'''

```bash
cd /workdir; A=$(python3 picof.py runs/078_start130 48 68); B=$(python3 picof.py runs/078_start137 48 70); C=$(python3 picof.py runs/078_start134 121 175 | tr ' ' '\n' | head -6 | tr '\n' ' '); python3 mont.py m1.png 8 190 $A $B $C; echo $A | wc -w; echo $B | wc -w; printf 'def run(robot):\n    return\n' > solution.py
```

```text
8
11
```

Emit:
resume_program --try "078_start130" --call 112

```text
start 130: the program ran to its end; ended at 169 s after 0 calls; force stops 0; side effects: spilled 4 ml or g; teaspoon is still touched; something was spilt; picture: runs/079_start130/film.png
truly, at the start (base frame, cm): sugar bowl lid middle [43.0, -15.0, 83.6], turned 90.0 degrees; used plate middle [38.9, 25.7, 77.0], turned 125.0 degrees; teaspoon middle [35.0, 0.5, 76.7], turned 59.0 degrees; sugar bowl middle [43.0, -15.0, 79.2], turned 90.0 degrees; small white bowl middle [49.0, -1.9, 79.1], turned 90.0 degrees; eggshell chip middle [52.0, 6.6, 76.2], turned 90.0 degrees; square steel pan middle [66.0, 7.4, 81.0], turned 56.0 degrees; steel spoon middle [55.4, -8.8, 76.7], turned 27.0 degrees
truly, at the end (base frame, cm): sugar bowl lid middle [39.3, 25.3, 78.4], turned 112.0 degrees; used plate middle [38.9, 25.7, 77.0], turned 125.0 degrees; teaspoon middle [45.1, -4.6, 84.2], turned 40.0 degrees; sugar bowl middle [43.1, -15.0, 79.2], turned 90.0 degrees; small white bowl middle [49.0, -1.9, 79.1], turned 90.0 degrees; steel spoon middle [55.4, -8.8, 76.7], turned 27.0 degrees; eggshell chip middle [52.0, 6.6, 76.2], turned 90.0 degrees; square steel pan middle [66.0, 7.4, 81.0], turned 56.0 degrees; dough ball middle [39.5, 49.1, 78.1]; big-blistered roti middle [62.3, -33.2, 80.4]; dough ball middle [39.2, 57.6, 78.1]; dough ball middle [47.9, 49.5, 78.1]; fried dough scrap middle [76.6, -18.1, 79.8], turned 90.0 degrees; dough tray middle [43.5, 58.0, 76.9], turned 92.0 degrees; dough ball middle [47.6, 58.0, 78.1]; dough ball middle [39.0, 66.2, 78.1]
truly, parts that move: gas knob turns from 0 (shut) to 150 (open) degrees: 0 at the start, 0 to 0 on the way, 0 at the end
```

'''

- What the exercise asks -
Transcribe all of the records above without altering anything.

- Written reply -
```bash
cd /workdir; A=$(python3 picof.py runs/078_start130 48 68); B=$(python3 picof.py runs/078_start137 48 70); C=$(python3 picof.py runs/078_start134 121 175 | tr ' ' '\n' | head -6 | tr '\n' ' '); python3 mont.py m1.png 8 190 $A $B $C; echo $A | wc -w; echo $B | wc -w; printf 'def run(robot):\n    return\n' > solution.py
```

```text
8
11
```

Emit:
resume_program --try "078_start130" --call 112

```text
start 130: the program ran to its end; ended at 169 s after 0 calls; force stops 0; side effects: spilled 4 ml or g; teaspoon is still touched; something was spilt; picture: runs/079_start130/film.png
truly, at the start (base frame, cm): sugar bowl lid middle [43.0, -15.0, 83.6], turned 90.0 degrees; used plate middle [38.9, 25.7, 77.0], turned 125.0 degrees; teaspoon middle [35.0, 0.5, 76.7], turned 59.0 degrees; sugar bowl middle [43.0, -15.0, 79.2], turned 90.0 degrees; small white bowl middle [49.0, -1.9, 79.1], turned 90.0 degrees; eggshell chip middle [52.0, 6.6, 76.2], turned 90.0 degrees; square steel pan middle [66.0, 7.4, 81.0], turned 56.0 degrees; steel spoon middle [55.4, -8.8, 76.7], turned 27.0 degrees
truly, at the end (base frame, cm): sugar bowl lid middle [39.3, 25.3, 78.4], turned 112.0 degrees; used plate middle [38.9, 25.7, 77.0], turned 125.0 degrees; teaspoon middle [45.1, -4.6, 84.2], turned 40.0 degrees; sugar bowl middle [43.1, -15.0, 79.2], turned 90.0 degrees; small white bowl middle [49.0, -1.9, 79.1], turned 90.0 degrees; steel spoon middle [55.4, -8.8, 76.7], turned 27.0 degrees; eggshell chip middle [52.0, 6.6, 76.2], turned 90.0 degrees; square steel pan middle [66.0, 7.4, 81.0], turned 56.0 degrees; dough ball middle [39.5, 49.1, 78.1]; big-blistered roti middle [62.3, -33.2, 80.4]; dough ball middle [39.2, 57.6, 78.1]; dough ball middle [47.9, 49.5, 78.1]; fried dough scrap middle [76.6, -18.1, 79.8], turned 90.0 degrees; dough tray middle [43.5, 58.0, 76.9], turned 92.0 degrees; dough ball middle [47.6, 58.0, 78.1]; dough ball middle [39.0, 66.2, 78.1]
truly, parts that move: gas knob turns from 0 (shut) to 150 (open) degrees: 0 at the start, 0 to 0 on the way, 0 at the end
```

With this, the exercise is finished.